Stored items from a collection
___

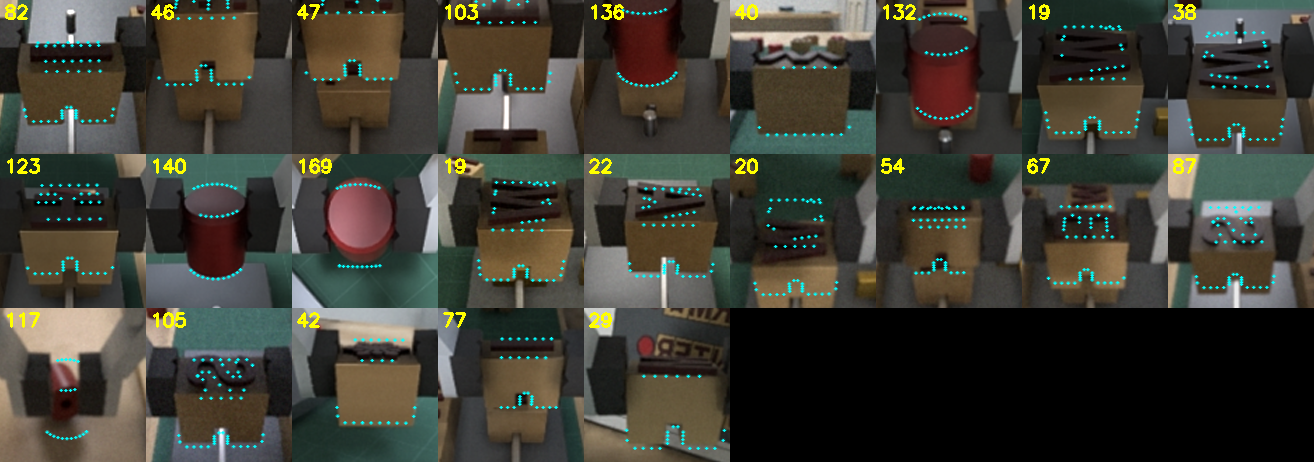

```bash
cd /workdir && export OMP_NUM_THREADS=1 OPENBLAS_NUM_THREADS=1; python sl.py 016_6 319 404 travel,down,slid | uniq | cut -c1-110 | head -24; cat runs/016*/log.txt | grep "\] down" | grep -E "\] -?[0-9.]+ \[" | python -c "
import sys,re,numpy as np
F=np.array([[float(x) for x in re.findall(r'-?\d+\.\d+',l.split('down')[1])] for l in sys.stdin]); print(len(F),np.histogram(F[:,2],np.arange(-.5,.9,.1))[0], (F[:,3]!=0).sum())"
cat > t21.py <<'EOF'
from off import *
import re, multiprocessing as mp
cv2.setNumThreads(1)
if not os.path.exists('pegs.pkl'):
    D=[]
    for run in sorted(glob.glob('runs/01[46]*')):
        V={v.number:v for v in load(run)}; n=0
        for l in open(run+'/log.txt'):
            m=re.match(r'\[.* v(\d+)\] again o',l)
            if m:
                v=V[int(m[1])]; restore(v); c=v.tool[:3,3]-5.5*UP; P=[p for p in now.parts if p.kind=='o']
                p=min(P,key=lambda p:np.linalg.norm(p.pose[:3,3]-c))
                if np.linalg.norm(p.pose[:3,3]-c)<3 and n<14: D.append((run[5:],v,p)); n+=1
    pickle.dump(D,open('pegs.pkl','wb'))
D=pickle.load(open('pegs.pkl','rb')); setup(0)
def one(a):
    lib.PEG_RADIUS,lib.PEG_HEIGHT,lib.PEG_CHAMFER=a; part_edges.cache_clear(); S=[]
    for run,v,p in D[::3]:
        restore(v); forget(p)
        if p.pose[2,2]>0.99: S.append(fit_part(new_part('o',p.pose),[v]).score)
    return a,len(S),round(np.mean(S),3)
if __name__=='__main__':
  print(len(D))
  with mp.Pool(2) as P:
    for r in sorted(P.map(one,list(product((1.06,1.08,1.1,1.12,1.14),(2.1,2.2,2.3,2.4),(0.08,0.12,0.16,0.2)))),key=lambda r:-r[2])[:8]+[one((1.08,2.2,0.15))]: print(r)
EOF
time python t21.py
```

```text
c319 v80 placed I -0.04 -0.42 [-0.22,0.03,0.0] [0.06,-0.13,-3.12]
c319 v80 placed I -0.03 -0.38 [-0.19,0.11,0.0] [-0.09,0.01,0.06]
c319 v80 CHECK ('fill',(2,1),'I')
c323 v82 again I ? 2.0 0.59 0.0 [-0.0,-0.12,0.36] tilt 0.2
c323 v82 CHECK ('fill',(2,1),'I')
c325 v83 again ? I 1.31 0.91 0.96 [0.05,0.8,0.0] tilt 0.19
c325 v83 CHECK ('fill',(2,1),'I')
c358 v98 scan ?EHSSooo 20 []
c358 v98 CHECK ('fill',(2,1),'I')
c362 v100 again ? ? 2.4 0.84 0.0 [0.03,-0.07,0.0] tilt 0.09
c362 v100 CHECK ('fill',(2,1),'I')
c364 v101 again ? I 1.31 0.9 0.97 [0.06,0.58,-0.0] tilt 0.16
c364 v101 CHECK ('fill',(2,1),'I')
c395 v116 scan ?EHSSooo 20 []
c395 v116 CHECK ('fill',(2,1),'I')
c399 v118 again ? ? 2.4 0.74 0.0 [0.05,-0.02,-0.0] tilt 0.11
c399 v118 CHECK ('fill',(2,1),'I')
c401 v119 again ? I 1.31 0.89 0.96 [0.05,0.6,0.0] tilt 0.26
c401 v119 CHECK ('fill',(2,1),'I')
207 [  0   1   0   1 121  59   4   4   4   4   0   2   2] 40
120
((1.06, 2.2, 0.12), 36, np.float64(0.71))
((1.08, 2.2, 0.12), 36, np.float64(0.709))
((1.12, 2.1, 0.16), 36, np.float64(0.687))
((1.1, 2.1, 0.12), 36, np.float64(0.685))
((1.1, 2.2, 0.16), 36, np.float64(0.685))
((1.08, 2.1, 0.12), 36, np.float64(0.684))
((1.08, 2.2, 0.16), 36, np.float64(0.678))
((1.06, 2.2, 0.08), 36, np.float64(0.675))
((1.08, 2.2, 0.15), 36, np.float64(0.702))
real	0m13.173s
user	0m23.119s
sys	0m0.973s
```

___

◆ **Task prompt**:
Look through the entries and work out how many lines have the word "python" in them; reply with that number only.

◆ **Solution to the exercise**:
2